WP4: My WRIT340 Writing Journey

Marlasia ("Sugies") Hewett
Writing 340
Published in
4 min readDec 9, 2023

My writing journey this semester was incredibly rewarding. I was able to dedicate the entire semester to learning about my introverted identity and the ways in which it impacts various aspects of my life. I learned new things about introverts and gained clarity around topics for which I previously had a limited amount of knowledge. Specifically, I explored introverted people’s mindsets, relationship building, and mental health. I wanted to learn about these factors because, over the past couple of years especially, being an introvert has become an increasingly more prevalent aspect of my identity. I have been noticing certain things about my mental wellbeing, the way I view and form friendships, and my ever-growing desire to access calming and solitary spaces. I recognized these behaviors and was curious about how closely they correlate with me being an introvert.

My primary way of exploring this topic was by conducting an ample amount of research. My sources range from scientifically-backed articles to TikTok videos, and I found that each source offered a unique perspective. The personal anecdotes from introverts on TikTok were just as significant and valuable, if not more, than the nonfiction books written by esteemed authors. My second writing project was when I conducted the most research. I had never written an annotated bibliography before this class, but after I figured out how to do it, I really enjoyed the process. It was a great way for me to organize my sources and ideas for the next writing project, and I will definitely use it as a method of preparation when writing in the future.

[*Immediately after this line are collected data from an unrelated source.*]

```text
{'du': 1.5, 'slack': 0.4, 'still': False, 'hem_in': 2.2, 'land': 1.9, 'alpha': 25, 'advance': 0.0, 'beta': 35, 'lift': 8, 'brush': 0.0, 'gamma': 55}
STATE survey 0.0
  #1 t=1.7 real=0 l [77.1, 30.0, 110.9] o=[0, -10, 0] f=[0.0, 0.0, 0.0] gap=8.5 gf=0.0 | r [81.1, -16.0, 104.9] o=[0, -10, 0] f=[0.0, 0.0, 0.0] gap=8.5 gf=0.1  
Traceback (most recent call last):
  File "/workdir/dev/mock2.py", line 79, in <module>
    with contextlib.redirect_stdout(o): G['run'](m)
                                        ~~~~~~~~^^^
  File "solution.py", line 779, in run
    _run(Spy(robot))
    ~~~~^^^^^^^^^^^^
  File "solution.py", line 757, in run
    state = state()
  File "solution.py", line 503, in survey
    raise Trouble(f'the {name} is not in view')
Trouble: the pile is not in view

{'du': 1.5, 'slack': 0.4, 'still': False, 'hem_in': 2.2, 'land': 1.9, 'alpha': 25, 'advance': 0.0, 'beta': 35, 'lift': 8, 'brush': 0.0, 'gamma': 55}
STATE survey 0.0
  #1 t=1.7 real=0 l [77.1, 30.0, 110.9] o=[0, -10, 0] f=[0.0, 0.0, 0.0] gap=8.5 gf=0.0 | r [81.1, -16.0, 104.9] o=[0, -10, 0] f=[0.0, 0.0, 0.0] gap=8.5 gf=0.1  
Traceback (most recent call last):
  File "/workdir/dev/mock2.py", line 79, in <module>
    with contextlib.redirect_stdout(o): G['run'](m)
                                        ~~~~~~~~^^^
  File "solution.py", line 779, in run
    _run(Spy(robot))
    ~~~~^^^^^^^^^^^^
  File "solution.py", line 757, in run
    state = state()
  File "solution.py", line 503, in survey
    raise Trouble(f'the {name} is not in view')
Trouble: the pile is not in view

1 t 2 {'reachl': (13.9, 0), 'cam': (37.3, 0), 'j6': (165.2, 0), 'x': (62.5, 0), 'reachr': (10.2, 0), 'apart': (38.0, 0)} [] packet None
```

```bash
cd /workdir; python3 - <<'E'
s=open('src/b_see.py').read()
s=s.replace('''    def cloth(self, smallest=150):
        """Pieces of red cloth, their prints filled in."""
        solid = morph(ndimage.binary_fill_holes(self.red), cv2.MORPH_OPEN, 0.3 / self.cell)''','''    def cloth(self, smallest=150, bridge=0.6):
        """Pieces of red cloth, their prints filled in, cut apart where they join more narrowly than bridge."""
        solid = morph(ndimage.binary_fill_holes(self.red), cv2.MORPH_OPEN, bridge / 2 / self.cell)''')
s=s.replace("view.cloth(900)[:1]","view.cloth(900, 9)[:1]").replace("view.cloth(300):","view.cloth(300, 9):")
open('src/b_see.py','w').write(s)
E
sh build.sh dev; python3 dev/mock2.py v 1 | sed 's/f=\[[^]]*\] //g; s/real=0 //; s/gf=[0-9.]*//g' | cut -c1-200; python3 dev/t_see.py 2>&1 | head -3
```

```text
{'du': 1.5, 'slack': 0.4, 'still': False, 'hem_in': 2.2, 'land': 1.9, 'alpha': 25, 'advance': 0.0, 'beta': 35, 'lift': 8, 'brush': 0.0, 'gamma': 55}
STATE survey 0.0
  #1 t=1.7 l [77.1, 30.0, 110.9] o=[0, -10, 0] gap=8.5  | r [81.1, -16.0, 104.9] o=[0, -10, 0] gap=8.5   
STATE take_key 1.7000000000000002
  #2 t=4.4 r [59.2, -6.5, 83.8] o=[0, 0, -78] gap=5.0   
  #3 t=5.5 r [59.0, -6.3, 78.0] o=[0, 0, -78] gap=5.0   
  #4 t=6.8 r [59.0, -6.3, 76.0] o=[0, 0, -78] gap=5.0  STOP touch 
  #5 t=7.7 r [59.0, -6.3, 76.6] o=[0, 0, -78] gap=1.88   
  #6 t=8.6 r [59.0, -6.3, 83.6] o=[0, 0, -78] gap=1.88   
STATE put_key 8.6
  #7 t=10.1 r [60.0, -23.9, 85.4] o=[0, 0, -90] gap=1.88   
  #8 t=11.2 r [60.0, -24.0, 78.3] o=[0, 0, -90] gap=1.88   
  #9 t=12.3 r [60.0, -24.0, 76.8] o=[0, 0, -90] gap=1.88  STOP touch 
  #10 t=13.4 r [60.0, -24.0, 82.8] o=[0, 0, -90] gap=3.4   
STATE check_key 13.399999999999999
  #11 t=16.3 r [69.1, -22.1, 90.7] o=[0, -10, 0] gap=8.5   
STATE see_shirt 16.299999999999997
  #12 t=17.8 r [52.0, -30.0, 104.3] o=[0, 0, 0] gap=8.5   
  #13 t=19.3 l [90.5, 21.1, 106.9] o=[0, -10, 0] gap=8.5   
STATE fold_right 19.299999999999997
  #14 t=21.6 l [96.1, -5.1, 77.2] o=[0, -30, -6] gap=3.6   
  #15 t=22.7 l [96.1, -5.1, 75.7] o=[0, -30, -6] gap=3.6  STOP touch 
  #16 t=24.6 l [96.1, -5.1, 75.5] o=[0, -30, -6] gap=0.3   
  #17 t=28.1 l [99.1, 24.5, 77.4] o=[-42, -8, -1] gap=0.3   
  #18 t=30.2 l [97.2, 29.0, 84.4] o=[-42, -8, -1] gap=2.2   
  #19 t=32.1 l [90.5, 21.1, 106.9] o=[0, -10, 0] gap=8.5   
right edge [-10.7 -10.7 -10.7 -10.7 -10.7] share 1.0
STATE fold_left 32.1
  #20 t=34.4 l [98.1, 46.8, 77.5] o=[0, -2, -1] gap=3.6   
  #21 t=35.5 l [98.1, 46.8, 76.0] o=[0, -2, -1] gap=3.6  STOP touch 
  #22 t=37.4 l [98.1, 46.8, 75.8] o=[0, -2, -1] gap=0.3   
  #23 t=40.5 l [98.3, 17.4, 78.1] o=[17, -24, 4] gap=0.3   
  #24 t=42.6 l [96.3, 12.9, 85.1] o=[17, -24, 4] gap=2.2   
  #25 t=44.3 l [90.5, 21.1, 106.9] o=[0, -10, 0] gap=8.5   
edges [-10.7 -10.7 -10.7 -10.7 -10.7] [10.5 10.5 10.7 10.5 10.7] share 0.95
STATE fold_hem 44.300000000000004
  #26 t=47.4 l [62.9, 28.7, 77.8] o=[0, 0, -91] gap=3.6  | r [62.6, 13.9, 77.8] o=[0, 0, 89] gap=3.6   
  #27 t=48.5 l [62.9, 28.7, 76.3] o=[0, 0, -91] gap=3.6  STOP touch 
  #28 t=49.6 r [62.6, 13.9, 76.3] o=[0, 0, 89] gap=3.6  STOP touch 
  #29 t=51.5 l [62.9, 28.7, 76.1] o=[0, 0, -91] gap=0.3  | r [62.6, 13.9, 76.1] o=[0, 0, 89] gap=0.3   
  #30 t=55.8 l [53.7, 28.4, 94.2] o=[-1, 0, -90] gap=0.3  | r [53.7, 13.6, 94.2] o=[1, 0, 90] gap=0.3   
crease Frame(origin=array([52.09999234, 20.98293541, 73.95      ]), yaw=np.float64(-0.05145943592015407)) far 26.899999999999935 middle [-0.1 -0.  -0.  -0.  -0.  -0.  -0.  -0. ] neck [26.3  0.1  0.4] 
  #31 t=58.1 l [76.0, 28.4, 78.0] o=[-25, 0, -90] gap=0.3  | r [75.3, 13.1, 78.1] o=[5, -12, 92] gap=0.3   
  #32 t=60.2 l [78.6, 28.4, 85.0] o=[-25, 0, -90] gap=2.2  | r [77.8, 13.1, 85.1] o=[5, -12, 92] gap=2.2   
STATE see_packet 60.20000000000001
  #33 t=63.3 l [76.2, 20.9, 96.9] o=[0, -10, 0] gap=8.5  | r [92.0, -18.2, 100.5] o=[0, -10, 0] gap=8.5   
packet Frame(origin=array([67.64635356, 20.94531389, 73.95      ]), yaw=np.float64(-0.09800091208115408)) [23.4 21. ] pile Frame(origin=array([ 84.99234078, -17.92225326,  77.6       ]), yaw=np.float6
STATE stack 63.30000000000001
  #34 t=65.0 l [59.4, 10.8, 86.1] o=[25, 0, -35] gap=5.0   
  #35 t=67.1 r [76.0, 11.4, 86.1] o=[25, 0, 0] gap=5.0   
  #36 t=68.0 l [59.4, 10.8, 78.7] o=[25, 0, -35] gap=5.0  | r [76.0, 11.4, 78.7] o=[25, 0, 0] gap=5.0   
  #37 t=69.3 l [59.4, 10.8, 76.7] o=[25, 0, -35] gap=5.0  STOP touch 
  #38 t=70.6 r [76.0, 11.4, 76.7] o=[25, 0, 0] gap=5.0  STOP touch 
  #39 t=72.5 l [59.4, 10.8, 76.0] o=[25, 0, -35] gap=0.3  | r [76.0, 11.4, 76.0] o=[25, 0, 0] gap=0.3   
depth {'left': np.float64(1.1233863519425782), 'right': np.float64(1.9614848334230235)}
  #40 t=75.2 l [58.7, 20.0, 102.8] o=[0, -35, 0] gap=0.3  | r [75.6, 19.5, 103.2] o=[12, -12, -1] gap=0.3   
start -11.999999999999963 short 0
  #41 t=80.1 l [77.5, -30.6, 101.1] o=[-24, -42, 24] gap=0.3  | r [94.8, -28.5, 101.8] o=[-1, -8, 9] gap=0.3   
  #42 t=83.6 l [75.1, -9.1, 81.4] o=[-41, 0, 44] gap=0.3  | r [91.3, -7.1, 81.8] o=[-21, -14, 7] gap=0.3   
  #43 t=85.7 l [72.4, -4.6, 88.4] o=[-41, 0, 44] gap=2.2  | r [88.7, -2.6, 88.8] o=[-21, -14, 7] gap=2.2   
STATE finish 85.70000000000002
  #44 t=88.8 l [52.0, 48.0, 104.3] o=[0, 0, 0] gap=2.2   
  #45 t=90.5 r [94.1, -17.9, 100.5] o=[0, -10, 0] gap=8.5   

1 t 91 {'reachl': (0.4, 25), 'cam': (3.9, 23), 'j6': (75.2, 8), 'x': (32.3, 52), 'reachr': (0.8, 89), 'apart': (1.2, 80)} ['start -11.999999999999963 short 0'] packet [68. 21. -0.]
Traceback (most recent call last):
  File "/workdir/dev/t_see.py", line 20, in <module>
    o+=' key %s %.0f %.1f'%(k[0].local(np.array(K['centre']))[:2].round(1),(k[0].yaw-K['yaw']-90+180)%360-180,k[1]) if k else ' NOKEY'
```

Upon starting my writing journey this semester, I was looking for answers, but I wasn’t sure where those answers would lead me or how I would feel once I discovered them. This was a little bit daunting, especially when it came to the mental health research for WP2 and WP3, but ultimately I was comforted by what I learned. With each new bit of knowledge I gained, whether it revealed something favorable or unfavorable about being an introvert, I automatically became better equipped to access my most fulfilling lifestyle. By this I mean that, with each source I engaged with, I gained more understanding of what it means to be an introvert and how that translates into the external world. Whether I discovered something good or bad about introverted tendencies, I felt justified in my experiences and became more qualified to make informed choices about how to manage my innate way of existing.

Moreover, I had an epiphany this semester. I learned a number of new things, but there was one phrase that especially stood out to me: selectively social. For the longest time, I was labeled as “antisocial” by people who apparently didn’t understand me or my personality type. Even so, I thought they were right. I accepted the label, and I internalized it. However, after conducting extensive research this semester, I learned that I am actually selectively social, as most introverts are. Antisocial is a personality disorder that rejects and detests the company of others. Contrastingly, being selectively social means that a person is intentional about the relationships they choose to develop, not that they are incapable or disturbed by building connections. This phrase immediately resonated with me because I realized that I do enjoy meeting new people, and I do enjoy making new friends, but only when these relationships add value and meaning to my life. Relationships such as these are few and far between, which is one of the reasons why most introverts also have small social circles.

Additionally, I have never used Medium outside of my USC WRIT classes. In a way, it feels like the stakes are higher and it makes me want to be a better writer. I say this because, when I was writing this series of essays on introverted personality traits, I knew that there was a possibility that other introverts could read my work. I am hoping that, if they do, they can find comfort in the discoveries that I made because I made them for all of us, not just for me. I am also hoping that they’ll realize — if they haven’t already — that, while their experiences are unique, they are not strange. Rather, they are common and justified, and in cases like our susceptibility to a diminished mental wellbeing, knowledge is power. Knowing what is happening and why it’s happening allows us to be in control. It allows us to take precautionary measures to ensure that if we feel like we’re heading towards a dark place, then we can pull ourselves out of it before it’s too late.

I was fortunate enough to take this writing class with a professor who I’ve had before, and I’m very grateful for that. Throughout this semester, he gave his students the freedom to write about a topic that we were interested in and/or personally invested in. This made the entire process increasingly more rewarding and fulfilling. It gave the projects a sense of purpose that I believe would’ve been absent had we been given a specific topic to write about. Moreover, having autonomy over my writing makes it enjoyable for me. I really appreciate this because I genuinely believe that if I was forced to write about a topic that I had zero interest in, it would take the fun out of writing and would make me resent the process. I hope that I never come to resent writing because I’ve loved it since I was a young girl and expect to continue loving it. Writing plays a huge part in my life and professors like Dissinger help nurture and refine the passion.